Let schools nurture both body and mind
On Feb. 24, our governor laid out a spectacular agenda for taking Maryland's schools from best in the country to best in the world ("O'Malley sets goals for schools," Feb. 25).
To his "seven key goals," however, I would add an eighth: Better prepare students for achieving and maintaining a healthy lifestyle.
Throughout their lives, children should be physically active, eat a healthy diet and refrain from smoking. All of these are learned and controllable behaviors, but they have to be taught early in life and there must be opportunities provided for children to practice and reinforce the learned behaviors.
The American Heart Association and its partners in the Maryland Healthy Schools Coalition urge Gov. Martin O'Malley, the State Board of Education, the state superintendent of schools and the General Assembly to work toward the goal of providing every student in prekindergarten through grade 12 with a daily comprehensive physical education/physical activity program of one hour or more and ongoing age-appropriate health education courses that include segments on diet and nutrition and tobacco-use prevention and cessation.
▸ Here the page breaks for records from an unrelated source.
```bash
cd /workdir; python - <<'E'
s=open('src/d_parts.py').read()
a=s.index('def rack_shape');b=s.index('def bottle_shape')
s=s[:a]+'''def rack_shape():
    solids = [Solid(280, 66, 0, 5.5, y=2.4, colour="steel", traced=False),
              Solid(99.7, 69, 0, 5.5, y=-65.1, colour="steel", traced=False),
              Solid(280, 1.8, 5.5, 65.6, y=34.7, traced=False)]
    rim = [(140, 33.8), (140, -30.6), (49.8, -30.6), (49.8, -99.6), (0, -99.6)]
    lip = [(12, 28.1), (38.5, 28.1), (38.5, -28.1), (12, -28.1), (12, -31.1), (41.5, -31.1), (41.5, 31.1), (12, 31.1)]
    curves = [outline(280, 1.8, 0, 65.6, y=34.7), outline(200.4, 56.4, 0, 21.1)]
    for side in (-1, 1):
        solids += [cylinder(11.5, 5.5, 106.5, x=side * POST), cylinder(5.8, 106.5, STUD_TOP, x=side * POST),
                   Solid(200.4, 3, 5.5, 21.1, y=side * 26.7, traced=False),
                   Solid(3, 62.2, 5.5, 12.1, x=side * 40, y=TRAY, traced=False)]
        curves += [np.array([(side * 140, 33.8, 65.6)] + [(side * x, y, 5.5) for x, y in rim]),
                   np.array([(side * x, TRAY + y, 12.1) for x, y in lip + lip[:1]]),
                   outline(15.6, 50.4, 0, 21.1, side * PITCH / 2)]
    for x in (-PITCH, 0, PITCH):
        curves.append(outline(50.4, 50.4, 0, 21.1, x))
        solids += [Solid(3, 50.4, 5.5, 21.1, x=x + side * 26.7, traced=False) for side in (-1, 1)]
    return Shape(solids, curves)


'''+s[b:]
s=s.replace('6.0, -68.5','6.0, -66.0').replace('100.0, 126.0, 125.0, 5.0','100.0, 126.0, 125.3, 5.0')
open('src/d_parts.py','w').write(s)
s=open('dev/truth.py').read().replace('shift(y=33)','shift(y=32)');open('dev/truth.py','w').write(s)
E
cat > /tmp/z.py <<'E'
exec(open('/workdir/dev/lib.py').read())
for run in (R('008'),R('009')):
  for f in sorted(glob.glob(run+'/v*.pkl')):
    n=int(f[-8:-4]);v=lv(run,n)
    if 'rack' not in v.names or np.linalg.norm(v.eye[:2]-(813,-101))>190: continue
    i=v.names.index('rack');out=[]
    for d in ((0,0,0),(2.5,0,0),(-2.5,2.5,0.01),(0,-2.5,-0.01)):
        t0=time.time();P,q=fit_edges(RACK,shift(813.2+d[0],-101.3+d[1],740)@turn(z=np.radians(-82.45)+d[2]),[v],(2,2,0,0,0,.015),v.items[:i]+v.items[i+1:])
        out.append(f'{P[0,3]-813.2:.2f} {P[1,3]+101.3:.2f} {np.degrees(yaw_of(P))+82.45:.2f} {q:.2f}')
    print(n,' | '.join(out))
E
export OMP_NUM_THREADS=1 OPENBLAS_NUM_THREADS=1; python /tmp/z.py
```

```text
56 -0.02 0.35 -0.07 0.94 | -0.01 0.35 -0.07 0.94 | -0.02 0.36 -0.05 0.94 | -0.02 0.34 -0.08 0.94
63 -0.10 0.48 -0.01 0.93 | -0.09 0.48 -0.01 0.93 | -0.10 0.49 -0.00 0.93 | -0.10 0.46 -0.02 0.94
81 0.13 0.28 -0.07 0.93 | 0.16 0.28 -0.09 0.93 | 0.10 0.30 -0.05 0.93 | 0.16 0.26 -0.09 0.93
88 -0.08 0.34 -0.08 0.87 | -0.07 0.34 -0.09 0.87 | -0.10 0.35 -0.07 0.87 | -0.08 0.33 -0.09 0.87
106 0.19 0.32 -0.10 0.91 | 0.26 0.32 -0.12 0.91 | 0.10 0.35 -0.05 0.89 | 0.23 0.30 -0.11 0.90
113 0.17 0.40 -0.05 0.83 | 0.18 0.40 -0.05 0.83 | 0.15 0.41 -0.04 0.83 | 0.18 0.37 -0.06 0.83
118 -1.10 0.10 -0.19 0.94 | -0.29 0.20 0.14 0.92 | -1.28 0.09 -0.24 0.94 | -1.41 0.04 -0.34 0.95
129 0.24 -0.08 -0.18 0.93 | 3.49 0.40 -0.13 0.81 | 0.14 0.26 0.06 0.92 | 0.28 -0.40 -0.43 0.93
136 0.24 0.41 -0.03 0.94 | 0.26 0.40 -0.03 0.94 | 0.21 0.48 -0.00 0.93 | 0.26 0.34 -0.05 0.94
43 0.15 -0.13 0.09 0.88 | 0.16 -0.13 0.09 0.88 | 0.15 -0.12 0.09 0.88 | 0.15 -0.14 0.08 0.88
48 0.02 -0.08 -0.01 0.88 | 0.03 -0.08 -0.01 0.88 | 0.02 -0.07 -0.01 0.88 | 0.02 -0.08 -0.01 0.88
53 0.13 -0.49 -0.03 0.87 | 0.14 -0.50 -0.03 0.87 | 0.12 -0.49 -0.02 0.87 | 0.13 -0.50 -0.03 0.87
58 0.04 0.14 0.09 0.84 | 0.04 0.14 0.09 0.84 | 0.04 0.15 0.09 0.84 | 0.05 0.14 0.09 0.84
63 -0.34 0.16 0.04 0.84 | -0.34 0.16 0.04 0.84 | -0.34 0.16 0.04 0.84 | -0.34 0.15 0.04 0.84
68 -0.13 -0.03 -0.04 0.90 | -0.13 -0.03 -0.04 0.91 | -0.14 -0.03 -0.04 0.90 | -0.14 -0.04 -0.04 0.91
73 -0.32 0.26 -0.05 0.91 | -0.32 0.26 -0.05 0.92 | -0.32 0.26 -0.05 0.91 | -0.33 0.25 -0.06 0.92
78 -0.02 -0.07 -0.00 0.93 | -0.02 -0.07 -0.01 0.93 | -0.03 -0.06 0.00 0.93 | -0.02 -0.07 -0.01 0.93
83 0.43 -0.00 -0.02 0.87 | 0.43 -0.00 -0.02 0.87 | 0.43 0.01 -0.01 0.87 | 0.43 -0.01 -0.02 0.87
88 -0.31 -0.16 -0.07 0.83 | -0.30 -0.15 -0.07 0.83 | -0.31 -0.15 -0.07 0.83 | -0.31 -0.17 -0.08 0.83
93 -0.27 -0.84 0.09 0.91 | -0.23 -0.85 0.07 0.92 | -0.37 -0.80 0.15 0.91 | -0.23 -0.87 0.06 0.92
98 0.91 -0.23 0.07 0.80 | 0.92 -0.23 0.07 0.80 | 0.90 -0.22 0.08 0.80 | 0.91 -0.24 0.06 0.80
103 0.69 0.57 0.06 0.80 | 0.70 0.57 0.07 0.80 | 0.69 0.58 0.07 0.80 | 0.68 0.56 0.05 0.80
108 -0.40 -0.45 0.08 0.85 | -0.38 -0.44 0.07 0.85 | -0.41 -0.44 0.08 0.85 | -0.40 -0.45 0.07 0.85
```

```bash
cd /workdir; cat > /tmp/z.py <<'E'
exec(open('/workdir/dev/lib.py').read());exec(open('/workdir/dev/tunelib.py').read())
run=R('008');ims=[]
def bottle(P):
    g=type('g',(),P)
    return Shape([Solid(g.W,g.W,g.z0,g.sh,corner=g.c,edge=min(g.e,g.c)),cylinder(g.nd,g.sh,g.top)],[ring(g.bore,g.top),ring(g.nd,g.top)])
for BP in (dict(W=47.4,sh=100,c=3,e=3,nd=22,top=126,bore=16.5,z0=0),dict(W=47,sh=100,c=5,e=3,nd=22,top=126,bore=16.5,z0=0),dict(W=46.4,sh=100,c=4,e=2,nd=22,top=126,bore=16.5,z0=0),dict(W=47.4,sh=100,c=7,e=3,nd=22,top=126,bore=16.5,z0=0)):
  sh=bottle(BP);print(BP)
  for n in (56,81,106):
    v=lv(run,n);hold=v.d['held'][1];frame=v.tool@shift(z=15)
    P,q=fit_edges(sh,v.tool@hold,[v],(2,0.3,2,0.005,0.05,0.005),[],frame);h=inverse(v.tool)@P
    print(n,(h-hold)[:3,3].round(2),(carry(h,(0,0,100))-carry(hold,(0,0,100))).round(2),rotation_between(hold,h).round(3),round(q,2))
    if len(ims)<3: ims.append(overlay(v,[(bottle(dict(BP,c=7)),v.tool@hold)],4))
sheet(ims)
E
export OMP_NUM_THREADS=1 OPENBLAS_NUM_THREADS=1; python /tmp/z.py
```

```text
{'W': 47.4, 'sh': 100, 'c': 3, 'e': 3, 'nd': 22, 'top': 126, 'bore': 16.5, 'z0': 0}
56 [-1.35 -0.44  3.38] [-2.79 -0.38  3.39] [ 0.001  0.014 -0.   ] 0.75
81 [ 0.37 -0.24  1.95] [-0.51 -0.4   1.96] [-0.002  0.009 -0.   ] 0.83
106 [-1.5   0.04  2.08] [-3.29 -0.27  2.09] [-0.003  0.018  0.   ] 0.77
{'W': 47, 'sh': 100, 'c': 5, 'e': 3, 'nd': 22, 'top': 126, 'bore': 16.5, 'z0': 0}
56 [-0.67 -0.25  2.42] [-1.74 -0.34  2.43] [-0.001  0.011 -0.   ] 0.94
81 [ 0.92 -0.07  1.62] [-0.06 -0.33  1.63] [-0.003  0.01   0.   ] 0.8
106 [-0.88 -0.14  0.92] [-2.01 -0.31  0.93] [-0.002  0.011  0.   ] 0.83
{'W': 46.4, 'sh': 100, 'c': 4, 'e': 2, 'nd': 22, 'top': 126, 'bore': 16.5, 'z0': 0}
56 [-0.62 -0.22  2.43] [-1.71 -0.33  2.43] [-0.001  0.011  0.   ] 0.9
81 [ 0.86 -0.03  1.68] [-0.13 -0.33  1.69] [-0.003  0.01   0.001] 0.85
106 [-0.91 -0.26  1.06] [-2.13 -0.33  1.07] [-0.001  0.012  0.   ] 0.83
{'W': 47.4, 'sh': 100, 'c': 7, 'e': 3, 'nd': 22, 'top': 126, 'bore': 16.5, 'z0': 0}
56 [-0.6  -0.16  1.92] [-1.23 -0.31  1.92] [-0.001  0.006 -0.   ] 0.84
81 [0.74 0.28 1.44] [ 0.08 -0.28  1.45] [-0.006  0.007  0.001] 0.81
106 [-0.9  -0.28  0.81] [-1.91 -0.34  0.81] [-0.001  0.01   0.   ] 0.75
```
Childhood obesity has become an urgent and expensive health problem in Maryland. It leads to adult obesity and is a risk factor for cardiovascular disease, the No. 1 cause of death in our state.
For Maryland schools to become the "best in the world," we all must remember that there is a direct relationship between mind and body.
We cannot afford to nurture one at the expense of the other.
Michaeline R. Fedder, Baltimore
The writer is Maryland director of government relations for the American Heart Association.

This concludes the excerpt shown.